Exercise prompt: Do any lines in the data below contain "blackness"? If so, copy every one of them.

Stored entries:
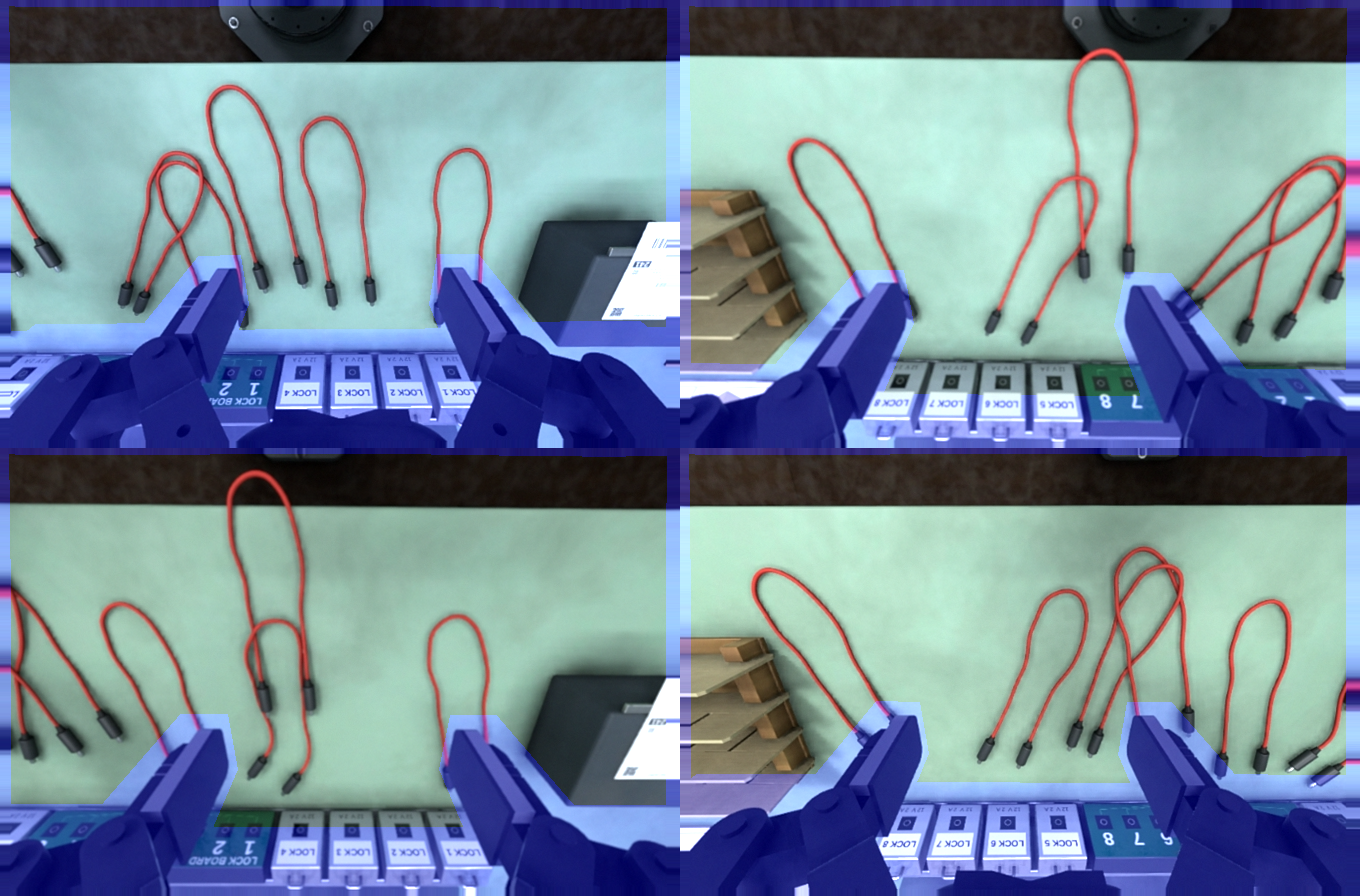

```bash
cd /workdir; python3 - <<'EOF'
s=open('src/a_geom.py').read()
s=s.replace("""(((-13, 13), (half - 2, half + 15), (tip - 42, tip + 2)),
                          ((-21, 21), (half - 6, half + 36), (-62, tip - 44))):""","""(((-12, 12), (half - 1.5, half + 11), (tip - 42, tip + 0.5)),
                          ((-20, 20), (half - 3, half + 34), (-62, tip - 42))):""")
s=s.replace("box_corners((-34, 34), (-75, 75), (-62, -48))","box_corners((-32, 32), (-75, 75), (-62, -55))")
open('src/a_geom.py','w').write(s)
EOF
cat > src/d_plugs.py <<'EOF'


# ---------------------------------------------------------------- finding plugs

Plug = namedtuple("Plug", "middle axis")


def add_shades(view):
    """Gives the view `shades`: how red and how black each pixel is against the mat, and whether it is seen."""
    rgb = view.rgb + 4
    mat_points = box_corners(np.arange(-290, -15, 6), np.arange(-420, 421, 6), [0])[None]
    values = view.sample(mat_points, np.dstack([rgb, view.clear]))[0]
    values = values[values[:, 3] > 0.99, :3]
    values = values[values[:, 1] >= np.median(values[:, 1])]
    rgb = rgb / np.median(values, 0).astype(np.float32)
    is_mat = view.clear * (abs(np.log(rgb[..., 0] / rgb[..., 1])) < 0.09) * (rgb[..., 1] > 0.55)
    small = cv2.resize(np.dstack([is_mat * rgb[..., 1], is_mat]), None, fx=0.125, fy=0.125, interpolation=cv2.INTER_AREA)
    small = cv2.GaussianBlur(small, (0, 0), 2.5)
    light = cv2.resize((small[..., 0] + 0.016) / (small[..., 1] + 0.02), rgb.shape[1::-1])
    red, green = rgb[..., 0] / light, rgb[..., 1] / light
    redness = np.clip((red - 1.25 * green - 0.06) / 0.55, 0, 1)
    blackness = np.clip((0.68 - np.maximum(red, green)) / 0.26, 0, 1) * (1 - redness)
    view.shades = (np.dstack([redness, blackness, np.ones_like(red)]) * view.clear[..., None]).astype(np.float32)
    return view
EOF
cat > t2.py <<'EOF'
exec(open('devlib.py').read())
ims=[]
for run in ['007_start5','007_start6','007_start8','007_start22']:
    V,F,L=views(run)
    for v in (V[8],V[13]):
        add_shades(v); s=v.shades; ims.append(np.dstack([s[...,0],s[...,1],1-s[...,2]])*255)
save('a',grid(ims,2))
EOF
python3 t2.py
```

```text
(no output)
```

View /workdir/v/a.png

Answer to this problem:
    blackness = np.clip((0.68 - np.maximum(red, green)) / 0.26, 0, 1) * (1 - redness)
    view.shades = (np.dstack([redness, blackness, np.ones_like(red)]) * view.clear[..., None]).astype(np.float32)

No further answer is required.